Saturday morning: you wake and wonder for a millisecond which weekday it is, and in an instant you realise. The express train you are on has pulled into some unexpected rest stop.
The day before I had rung a café in the hills to make a booking for five, having failed to book online.
‘We don’t take phone bookings,’ the woman who answered had said. ‘Or online for that matter,’ she had added, as if the place had achieved some kind of victory over the digital age. ‘Just turn up, and the attendant will take your name and give you a time when a table should be free.’
How would they know, I had wondered.
*
As far as the view goes, Melbourne ends at the hills, a purplish blue graph that looks like the season’s temperature variations written across the sky. Today the graph was clouded so you couldn’t see the highs and lows.
East, east, east: we drive what is virtually a direct line across Melbourne. Bell Street, Eastern Freeway, Maroondah Highway, Boronia Road. Mountain Highway ascends to where the photinia and the viburnum are twice the size of their city-garden counterparts.
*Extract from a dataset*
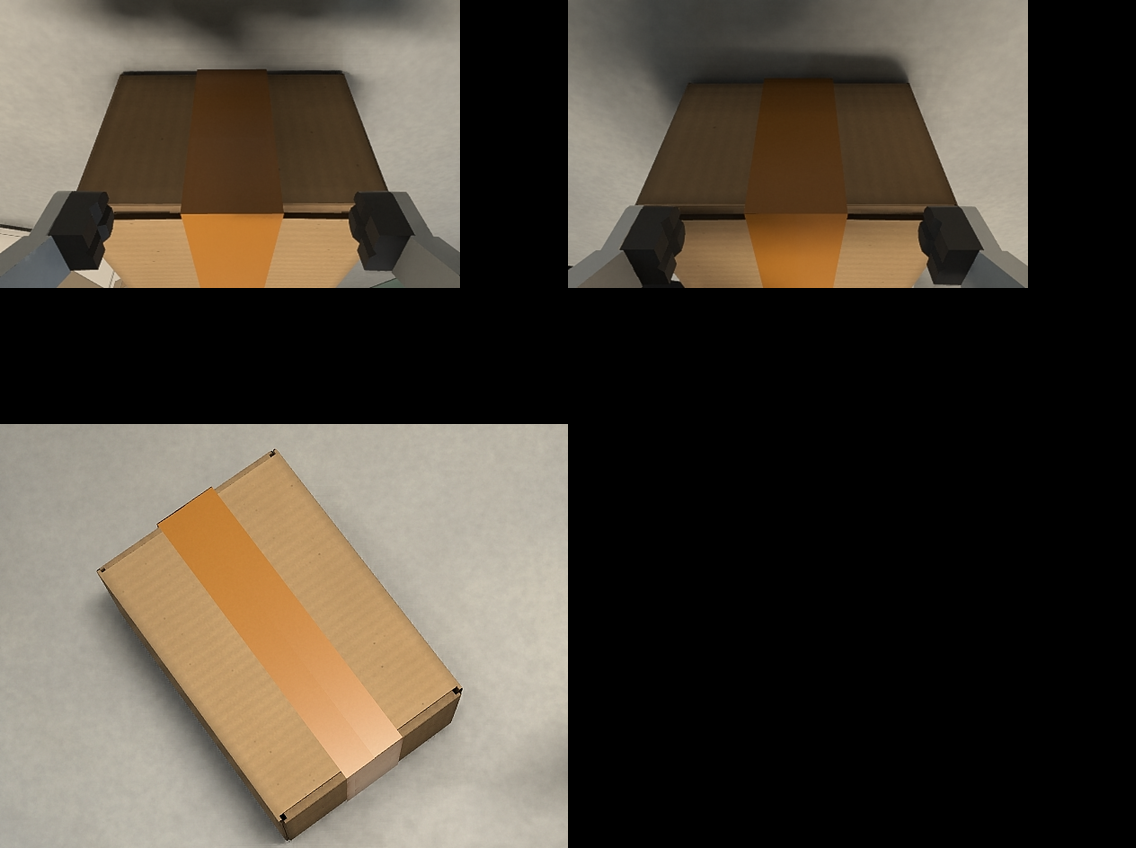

Then the road runs through The Basin, a small village-like cluster of shops built in a hollow on a three-way roundabout intersection. After this oddly-named piece of civic whimsy, the road narrows, winding its way around hairpin bends for eight kilometres of forest before ending dramatically, triumphantly, at a T-intersection: Sassafrass, the village, not the plant or the hallucinogenic drug. Sassafras sits on both sides of a bitumen stripe that winds down from the top of Mt Dandenong, like a carnival slide.
It had rained overnight. The smell of eucalyptus was heavy in the humid air as we got out of the car. A breeze was fussing in the trees, throwing down watery splatters.
Miss Marple's Tearoom was as conspicuous as a Tudor inn in a eucalypt forest, so we didn’t miss its mansard roof, oak beams and white casement windows. A clipboard-wielding attendant, guarding the door, was wrangling a knot of customers waiting for their ETAs. She told us a table would be free in twenty minutes, so to kill time we walked up the street and into a second-hand book store called Through the Looking Glass. I was starting to feel like I was in Wonderland or Llandudno, or on a movie set.
*
Twenty minutes later we sat down at an oak table amidst white-washed walls, oaken beams, low ceilings, sash windows, and fireplaces. Around us seemed to be as many staff, black-and-white uniformed, as diners. It was retro charm without being twee. We ordered. When the food came out the ‘theme’ pre-conceptions dropped like bodies in an Agatha Christie novel. I forget who had what. We were talking about cinema - having just sat through several Japanese films at the Nova Cinema’s Kurosawa festival. In brief, there was an artfully overflowing cottage pie in a baking dish topped with a mountain of mashed potato, itself dripping with melting cheese and butter; an entrĂ©e serving of cauliflower soup in a large tureen accompanied by a bread roll that could have fed three; a Pimlico pastie the size of a small submarine; and a ploughman's lunch that could have fed his horse as well. After the main courses one of the teenagers ordered bread and butter pudding; the normally horizontal dessert was vertical, a geographical impossibility that piled sweet custard, dough, cream, jam and probably several other saporous but unidentifiable sweet ingredients into a vase big enough to hold eighteen yellow roses. The middle teenager had the unlikely-sounding Vicar's Folly, an agglomeration of butterscotch ice-cream, shards of honeycomb, chocolate pieces, whipped cream and caramel fudge oozing over the lot. I don't know how they got it through the door from the kitchen. Then there were scones.
More about the scones tomorrow. I’m tired. It’s been a long year and I didn’t even write about the Melbourne Cup.